Monday, June 1, 2009

Edible Brooklyn

It's been too long since I've written on here, and you know what's to blame? Spring. It arrived in full force about 2 weeks ago--around the same time I made my last blog post--and I've tried to be outside as much as possible since. I'm blessed to have a deck that's about the size of my tiny apartment, effectively doubling my living space once warm weather comes to town. I'm taking full advantage of my own private urban oasis by growing a variety of flowers, herbs and vegetables in containers.

I've always enjoyed gardening. As dorky as that sounds to say, the hobby fits right in with my other domestic inclinations like cooking, baking and thrift/dollar store shopping; I guess I'm just an old Jewish grandmother at heart, huh? Anyway, when I was growing up in Brooklyn Heights my parents had a similarly beautiful and peaceful deck, and from the time I was small I loved the springtime ritual of shopping for flower seedlings and transplanting them into their summer homes with my father. My dad was the master gardener of the house and took on this task every year; he still does, and the result is without fail a lush, green, cool and colorful little corner hidden away above the hot Brooklyn pavement. And so although I would occasionally lay claim to a pot or two in which to plant my own tomatoes or herbs, I pretty much left the green thumb-ing to my dad (as did my mom, who sometimes seems to possess whatever would the opposite of a green thumb--a brown thumb?) (Hi, Mom!)

Well this spring, things have changed. Now that I have an outdoor space all my own, I've gone crazy for gardening. I've lined the deck with planters full of petunias and pansies. I've sown nasturtium, zinnia and poppy seeds, and I'm patiently waiting for the flowers to mature. But what I'm most into are the edibles that I've planted. An herb box contains fresh parsley, lavender, thyme and cilantro; next to that is a pot of basil; and finally another mini-planter that holds chives and Greek oregano.

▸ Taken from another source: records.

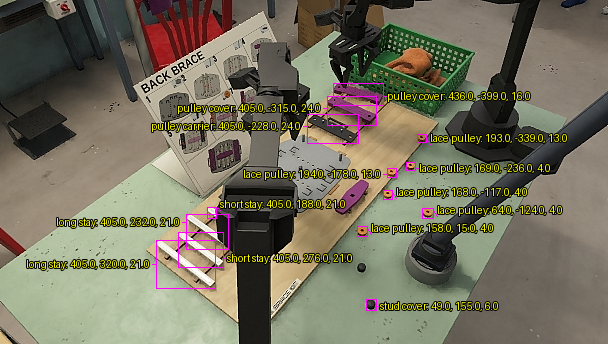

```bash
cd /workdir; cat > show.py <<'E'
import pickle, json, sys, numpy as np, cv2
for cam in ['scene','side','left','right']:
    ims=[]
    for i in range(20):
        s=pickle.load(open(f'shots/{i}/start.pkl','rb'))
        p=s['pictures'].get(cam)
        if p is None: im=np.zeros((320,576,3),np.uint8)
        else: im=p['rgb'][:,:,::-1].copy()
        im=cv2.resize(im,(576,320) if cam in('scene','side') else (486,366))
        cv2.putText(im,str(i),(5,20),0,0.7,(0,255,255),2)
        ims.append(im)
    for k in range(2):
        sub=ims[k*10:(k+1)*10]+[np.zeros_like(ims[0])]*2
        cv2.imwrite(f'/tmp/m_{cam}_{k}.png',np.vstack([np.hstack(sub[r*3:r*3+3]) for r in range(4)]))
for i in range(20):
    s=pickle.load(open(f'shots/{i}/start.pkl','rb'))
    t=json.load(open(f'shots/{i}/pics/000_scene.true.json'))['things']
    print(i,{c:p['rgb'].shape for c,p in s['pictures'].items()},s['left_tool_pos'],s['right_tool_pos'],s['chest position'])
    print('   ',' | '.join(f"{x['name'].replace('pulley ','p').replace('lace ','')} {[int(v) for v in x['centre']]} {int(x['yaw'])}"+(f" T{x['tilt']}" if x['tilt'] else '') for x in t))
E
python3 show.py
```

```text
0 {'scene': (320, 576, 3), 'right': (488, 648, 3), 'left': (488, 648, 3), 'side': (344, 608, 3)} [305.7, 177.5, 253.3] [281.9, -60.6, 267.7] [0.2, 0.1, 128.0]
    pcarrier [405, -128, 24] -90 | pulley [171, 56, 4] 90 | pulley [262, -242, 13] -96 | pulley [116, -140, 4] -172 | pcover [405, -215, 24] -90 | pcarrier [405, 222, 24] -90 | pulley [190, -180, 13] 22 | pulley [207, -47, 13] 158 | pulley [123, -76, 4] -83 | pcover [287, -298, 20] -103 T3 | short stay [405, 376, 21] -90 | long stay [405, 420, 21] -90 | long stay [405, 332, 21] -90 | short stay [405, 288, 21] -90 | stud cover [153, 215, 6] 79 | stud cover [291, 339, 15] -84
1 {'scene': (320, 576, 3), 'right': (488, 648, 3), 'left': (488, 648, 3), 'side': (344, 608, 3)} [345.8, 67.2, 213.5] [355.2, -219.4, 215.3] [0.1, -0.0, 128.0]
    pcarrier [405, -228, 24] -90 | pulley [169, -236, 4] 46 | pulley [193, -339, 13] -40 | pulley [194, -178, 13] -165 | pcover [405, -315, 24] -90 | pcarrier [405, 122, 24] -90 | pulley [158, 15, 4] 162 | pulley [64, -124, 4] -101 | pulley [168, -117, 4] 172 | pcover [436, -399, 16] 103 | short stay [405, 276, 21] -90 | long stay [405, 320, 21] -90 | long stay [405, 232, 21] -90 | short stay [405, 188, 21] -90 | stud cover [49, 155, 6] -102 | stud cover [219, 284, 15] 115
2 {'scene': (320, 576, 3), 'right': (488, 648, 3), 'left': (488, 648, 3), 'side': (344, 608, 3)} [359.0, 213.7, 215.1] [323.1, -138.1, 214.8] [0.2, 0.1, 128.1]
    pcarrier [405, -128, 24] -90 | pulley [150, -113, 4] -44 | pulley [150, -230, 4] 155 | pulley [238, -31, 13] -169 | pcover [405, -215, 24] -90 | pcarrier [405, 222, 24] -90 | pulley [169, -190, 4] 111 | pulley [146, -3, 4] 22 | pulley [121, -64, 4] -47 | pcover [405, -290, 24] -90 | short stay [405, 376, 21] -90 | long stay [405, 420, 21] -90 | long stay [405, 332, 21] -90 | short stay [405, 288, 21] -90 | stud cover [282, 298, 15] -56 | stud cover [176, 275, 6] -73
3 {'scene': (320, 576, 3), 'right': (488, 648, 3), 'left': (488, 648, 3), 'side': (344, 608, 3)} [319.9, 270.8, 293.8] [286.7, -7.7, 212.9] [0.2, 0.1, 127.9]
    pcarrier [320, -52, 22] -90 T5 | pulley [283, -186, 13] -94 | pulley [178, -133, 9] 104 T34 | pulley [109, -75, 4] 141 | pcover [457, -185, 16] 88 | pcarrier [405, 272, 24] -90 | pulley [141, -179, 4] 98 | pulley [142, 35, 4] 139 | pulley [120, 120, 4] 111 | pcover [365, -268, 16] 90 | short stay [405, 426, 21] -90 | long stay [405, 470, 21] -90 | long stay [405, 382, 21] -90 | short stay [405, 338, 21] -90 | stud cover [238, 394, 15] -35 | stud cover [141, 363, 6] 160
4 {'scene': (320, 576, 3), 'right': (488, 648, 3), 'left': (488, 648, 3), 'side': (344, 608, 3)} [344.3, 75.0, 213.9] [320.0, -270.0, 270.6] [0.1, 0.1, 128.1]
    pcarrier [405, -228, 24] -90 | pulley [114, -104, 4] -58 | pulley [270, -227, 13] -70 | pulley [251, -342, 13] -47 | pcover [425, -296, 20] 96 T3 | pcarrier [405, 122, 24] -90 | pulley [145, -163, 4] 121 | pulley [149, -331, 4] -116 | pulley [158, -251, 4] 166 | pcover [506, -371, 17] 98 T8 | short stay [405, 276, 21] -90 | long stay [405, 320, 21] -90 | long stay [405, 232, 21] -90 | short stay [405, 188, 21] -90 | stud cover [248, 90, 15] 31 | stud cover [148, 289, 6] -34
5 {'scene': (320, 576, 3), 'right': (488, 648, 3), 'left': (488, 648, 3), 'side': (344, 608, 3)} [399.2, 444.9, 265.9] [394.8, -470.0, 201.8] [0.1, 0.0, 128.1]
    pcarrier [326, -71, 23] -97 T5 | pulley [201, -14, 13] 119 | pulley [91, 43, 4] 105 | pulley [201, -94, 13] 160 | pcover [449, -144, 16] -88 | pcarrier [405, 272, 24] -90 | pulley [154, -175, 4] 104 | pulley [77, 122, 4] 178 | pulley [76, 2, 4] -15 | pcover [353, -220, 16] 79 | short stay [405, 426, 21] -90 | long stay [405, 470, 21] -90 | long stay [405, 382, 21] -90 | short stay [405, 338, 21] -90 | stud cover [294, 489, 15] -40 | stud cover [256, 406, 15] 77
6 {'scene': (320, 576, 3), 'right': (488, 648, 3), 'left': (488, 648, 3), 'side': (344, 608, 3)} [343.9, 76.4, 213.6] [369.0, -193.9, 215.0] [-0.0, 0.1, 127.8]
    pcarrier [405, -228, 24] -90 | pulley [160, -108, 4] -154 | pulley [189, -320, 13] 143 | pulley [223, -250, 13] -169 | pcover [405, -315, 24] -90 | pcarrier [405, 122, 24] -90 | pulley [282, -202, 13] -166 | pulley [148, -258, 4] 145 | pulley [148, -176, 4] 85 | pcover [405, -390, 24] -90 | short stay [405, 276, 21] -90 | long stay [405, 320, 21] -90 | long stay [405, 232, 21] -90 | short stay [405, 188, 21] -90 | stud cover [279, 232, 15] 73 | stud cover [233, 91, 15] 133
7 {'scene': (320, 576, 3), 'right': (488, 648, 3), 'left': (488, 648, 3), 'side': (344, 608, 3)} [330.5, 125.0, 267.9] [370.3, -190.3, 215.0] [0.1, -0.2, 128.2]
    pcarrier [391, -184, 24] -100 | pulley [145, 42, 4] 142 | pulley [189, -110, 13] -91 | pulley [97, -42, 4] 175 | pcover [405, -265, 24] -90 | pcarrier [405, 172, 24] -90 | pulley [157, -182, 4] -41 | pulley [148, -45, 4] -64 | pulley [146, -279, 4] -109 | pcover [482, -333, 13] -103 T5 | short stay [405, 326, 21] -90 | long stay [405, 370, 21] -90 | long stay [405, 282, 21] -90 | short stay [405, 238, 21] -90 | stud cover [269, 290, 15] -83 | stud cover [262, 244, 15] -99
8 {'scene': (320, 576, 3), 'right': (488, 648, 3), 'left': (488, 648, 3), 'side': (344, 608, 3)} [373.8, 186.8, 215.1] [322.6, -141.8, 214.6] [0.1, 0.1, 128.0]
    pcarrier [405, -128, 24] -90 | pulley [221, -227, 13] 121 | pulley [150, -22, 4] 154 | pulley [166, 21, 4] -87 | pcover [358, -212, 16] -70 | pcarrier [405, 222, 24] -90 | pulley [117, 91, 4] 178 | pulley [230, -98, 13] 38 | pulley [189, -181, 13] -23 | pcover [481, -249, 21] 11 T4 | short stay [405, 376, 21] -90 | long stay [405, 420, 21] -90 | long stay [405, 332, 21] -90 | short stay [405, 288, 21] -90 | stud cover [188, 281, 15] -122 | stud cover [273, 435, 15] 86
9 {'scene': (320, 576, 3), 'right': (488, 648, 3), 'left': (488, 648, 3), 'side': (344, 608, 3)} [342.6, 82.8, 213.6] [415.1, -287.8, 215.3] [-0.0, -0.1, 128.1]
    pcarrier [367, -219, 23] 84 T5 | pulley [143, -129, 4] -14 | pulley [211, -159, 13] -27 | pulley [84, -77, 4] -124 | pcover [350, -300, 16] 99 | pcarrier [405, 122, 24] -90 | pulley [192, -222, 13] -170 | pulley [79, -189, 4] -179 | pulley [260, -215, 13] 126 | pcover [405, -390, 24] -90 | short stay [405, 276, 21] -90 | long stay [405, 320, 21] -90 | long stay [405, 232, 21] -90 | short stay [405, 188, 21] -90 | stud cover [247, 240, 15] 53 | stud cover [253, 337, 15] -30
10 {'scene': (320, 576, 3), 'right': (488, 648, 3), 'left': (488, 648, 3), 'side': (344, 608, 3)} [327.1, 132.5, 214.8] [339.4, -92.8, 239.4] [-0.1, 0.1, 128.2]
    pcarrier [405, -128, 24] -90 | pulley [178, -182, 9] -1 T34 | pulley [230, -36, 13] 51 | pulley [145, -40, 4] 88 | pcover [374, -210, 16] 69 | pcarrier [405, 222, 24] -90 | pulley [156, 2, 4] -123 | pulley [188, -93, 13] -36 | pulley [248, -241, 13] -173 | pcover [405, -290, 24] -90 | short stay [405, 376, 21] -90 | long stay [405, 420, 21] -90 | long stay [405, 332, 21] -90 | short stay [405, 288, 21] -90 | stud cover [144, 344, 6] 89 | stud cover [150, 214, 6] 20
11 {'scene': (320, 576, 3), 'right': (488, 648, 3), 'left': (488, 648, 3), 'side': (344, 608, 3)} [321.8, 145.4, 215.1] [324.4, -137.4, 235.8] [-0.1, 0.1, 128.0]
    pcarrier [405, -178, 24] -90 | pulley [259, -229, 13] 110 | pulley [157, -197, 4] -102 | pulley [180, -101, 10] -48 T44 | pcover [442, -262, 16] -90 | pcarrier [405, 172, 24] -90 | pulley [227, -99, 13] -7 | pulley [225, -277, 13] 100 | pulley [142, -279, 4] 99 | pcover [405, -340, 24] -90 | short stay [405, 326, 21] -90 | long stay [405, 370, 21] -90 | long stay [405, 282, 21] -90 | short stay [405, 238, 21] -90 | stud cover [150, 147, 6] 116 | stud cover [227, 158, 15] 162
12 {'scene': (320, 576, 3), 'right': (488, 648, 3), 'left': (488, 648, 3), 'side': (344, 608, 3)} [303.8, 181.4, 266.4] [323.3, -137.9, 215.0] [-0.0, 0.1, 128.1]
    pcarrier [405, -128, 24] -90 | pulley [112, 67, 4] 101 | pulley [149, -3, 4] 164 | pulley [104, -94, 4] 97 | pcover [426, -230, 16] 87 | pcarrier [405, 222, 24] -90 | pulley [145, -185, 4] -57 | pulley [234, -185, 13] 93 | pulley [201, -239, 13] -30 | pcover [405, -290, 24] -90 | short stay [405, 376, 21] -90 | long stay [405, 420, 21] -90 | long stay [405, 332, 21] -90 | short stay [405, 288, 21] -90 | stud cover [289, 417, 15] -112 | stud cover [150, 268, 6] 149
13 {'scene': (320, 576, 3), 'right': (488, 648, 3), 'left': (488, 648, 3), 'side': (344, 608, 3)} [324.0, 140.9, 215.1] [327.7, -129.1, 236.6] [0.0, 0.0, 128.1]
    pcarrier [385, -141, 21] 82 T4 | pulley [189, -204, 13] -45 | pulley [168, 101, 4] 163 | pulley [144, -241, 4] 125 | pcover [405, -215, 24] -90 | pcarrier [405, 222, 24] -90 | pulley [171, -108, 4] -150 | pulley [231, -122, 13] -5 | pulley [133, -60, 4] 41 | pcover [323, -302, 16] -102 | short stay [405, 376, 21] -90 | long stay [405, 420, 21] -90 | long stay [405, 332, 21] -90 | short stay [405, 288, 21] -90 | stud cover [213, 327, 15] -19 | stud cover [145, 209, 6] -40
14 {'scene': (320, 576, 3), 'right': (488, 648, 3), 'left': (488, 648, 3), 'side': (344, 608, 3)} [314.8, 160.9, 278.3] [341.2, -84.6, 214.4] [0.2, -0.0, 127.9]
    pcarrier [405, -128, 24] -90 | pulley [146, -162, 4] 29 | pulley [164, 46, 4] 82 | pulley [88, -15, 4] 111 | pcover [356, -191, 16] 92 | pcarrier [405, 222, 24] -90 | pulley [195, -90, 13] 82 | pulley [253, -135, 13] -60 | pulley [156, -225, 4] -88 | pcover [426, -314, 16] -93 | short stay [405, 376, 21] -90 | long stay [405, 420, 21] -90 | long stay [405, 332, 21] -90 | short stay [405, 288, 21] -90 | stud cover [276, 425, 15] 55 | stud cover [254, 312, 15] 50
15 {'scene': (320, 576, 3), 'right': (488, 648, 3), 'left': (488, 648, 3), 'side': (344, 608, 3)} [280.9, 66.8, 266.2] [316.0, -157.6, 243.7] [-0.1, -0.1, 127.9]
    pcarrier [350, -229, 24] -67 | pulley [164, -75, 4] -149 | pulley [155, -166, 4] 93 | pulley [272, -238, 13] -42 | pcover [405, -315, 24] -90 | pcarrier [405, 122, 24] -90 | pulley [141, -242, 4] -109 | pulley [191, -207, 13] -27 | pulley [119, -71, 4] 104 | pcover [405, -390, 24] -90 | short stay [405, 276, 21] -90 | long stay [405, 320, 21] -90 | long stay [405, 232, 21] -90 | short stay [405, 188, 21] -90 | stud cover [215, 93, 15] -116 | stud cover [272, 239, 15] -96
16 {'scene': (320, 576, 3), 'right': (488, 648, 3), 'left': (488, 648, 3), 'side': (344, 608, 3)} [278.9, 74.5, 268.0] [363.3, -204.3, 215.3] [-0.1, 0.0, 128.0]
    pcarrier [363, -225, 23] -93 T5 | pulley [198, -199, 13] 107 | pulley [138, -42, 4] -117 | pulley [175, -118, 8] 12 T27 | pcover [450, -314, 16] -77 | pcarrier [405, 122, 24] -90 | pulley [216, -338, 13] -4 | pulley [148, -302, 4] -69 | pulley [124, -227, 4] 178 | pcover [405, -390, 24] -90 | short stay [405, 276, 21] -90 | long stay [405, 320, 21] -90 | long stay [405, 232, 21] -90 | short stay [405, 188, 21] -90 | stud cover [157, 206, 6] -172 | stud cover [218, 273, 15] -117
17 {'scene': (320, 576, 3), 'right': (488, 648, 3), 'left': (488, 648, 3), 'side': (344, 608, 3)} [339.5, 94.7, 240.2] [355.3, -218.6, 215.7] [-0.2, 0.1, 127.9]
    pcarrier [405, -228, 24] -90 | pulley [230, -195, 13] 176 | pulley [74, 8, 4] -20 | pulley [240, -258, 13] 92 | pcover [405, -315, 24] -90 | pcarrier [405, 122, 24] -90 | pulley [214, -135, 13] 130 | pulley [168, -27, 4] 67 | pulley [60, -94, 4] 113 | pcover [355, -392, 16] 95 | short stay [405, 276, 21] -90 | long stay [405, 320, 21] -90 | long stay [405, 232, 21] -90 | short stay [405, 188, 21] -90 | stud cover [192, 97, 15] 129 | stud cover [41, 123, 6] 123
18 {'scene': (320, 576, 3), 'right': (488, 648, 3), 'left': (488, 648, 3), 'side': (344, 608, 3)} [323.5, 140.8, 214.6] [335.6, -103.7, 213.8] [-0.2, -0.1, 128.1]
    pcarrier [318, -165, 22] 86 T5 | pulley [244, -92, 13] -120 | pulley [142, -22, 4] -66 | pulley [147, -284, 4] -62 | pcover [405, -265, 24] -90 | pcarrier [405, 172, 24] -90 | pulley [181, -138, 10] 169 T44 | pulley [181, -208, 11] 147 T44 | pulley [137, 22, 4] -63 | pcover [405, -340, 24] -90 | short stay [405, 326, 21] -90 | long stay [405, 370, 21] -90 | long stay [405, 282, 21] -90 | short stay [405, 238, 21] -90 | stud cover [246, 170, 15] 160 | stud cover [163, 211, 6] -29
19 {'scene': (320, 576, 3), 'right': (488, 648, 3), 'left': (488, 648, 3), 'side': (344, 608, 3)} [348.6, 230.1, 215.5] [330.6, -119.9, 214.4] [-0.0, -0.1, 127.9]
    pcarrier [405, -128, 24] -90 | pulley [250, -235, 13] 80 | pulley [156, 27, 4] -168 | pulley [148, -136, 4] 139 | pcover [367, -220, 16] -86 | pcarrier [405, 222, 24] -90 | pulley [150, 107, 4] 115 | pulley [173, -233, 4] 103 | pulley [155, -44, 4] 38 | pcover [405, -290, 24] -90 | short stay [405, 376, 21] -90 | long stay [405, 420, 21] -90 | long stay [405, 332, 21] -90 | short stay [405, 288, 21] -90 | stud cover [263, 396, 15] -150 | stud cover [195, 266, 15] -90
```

They're thriving; take a look:
















Left to right: cilantro; lemon thyme; lavender; parsley

















Basil
















Chives, Greek oregano

I don't think I need to tell you how drastically the constant availability of fresh herbs improves my cooking, but I will. Having these plants around makes me want to make fresh, flavorful, summer-appropriate food that will showcase their bright tastes. It's easier to cook off-the-cuff, because so many of the ingredients that I previously would have had to shop for are right there for the taking. And my food tastes better because I'm layering in many more flavors than I sometimes manage to during the cold, flat winter months. It's a sweet deal all around, really. Here are just of the few of the things I've made with my bounty:
















Guacamole

















Caprese salad

















Cheese ravioli dressed with a puree of olive oil, garlic, thyme, parsley and chives

















(The makings of) pico de gallo


Stay tuned for updates on my garden (which also includes tomato, bell pepper, Japanese eggplant and zucchini plants not yet ready for their close-ups)--and for more of the dishes it's inspired.

1 comment:

Nina said...

OK--you are definitely correct about my "brown" thumb, but my herbs are doing great and the basil has gone crazy!! Didn't do much to the hydrangeas in the front, but they are blooming like mad (unlike to totally leafy and ONE bloom lilac bush!!)